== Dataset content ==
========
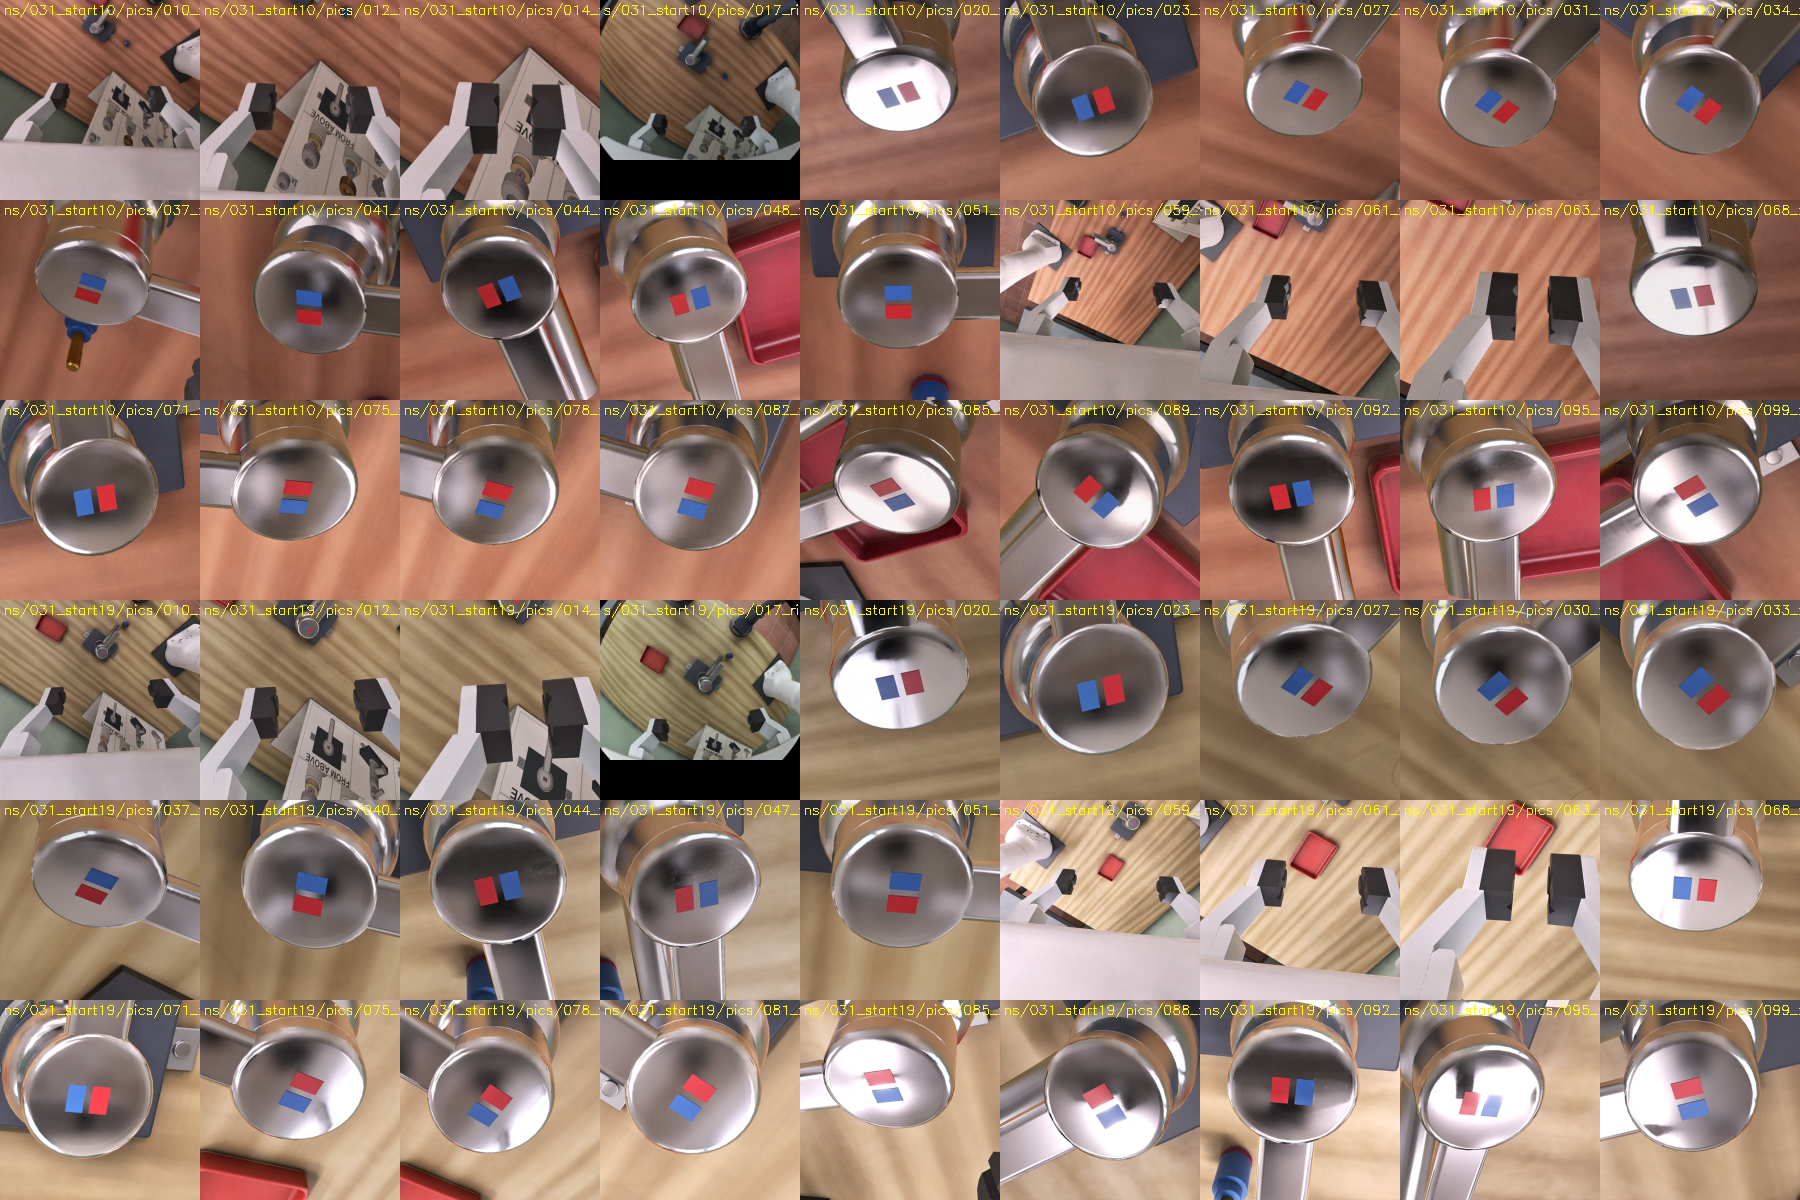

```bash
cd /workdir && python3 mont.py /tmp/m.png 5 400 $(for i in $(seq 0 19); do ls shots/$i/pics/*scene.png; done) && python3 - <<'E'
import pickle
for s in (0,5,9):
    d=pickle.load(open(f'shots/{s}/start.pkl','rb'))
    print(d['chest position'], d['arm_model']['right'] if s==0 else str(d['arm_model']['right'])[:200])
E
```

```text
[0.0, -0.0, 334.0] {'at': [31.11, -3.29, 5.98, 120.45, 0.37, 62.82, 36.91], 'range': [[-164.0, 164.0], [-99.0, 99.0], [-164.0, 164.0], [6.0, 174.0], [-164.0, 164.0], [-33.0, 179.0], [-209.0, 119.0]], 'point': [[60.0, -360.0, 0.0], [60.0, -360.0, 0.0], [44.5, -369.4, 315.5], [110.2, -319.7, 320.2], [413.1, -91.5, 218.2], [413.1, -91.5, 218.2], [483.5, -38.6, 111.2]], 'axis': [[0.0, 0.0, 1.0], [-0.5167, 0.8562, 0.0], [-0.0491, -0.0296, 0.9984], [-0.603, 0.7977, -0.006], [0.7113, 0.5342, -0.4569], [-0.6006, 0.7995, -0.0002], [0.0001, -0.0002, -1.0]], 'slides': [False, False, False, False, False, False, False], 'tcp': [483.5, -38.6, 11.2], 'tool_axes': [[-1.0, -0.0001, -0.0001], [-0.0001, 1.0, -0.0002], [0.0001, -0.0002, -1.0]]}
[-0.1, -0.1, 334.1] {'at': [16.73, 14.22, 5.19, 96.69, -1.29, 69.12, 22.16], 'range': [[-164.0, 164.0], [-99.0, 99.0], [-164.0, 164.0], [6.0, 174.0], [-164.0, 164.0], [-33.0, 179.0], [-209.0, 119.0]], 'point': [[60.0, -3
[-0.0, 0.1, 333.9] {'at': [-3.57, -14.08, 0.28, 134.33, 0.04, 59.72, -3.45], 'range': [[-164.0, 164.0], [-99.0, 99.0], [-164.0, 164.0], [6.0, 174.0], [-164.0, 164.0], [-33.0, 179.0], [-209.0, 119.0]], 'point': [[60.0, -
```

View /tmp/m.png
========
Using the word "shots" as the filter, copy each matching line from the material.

cd /workdir && python3 mont.py /tmp/m.png 5 400 $(for i in $(seq 0 19); do ls shots/$i/pics/*scene.png; done) && python3 - <<'E'
    d=pickle.load(open(f'shots/{s}/start.pkl','rb'))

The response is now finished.